Parc des Princes : rétablir le dialogue avec le PSG

La question du Paris Saint-Germain et de son stade emblématique occupe naturellement une place importante dans les préoccupations du candidat. Emmanuel Grégoire, qui avait mené les discussions pour l'agrandissement du Parc des Princes en tant que premier adjoint d'Anne Hidalgo, se dit déterminé à rétablir le contact avec le club après les négociations difficiles avec Nasser Al-Khelaïfi.

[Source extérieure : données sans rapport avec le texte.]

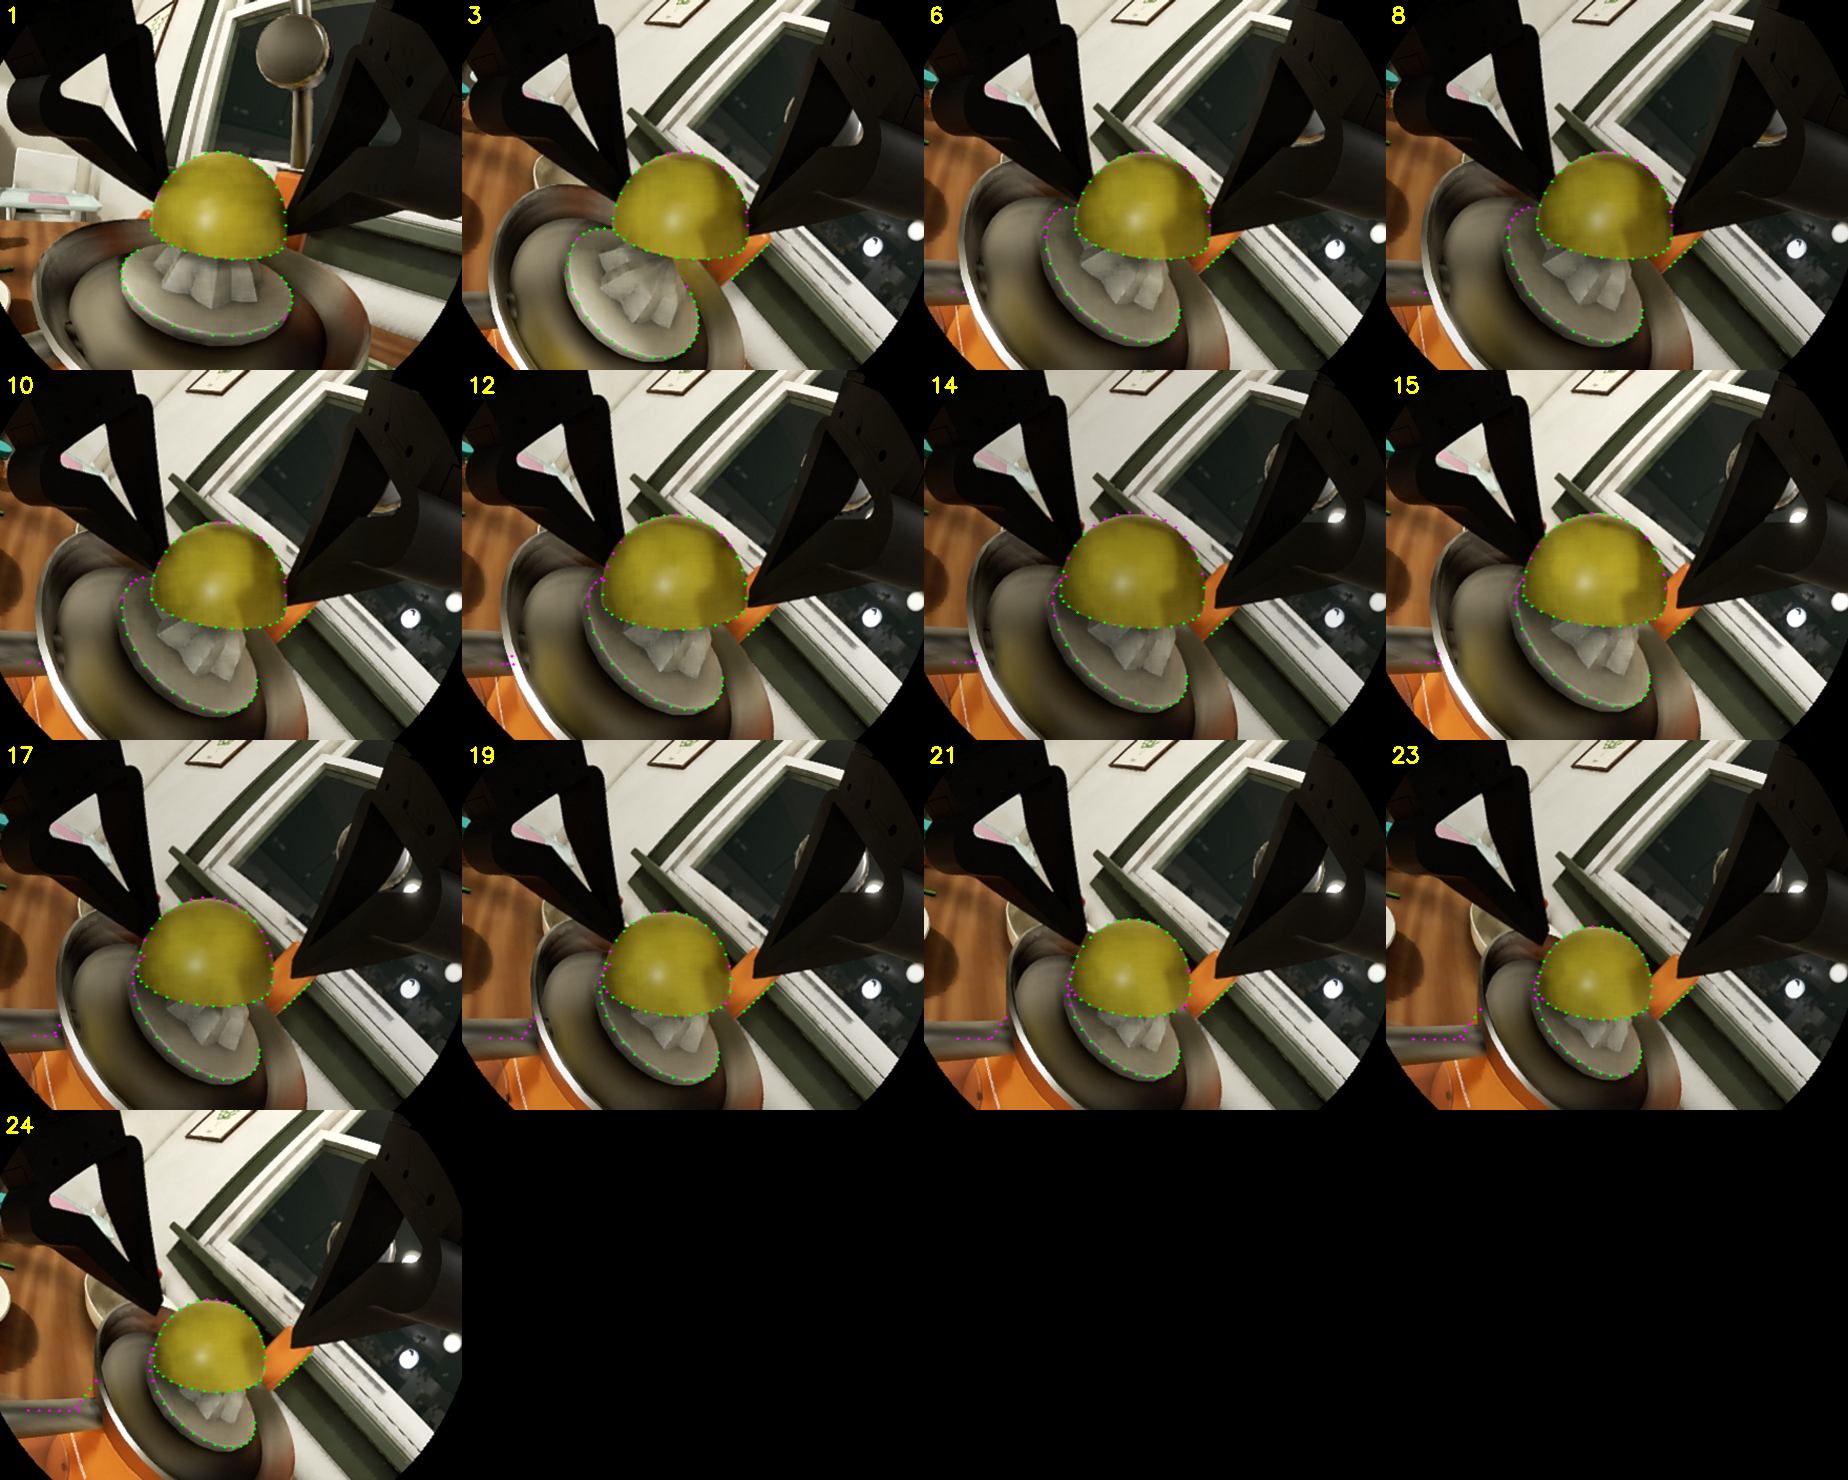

« Je n'ai aucun doute sur la disponibilité du club pour réengager le dialogue dès le 23 mars », affirme-t-il. « Dans les jours suivant mon élection, j'appellerai le président du PSG pour proposer un cadre de travail ».

Le candidat envisage de convoquer un Conseil de Paris exceptionnel pour lancer des travaux prioritaires, dont la méthode de discussion avec le club parisien. « Que nous nous mettions d'accord ou non, nous sortirons de l'ambiguïté pour la fin de l'été 2026 », promet-il.

La vente du Parc des Princes, autrefois taboue, n'est plus exclue des options, même si elle devra être soumise à l'approbation du Conseil de Paris en cas de victoire aux municipales. Emmanuel Grégoire se montre ferme sur un point essentiel : « Je ne vendrai pas à un prix qui ne me semblerait pas conforme à la valeur du bien, pour protéger les intérêts des Parisiens ».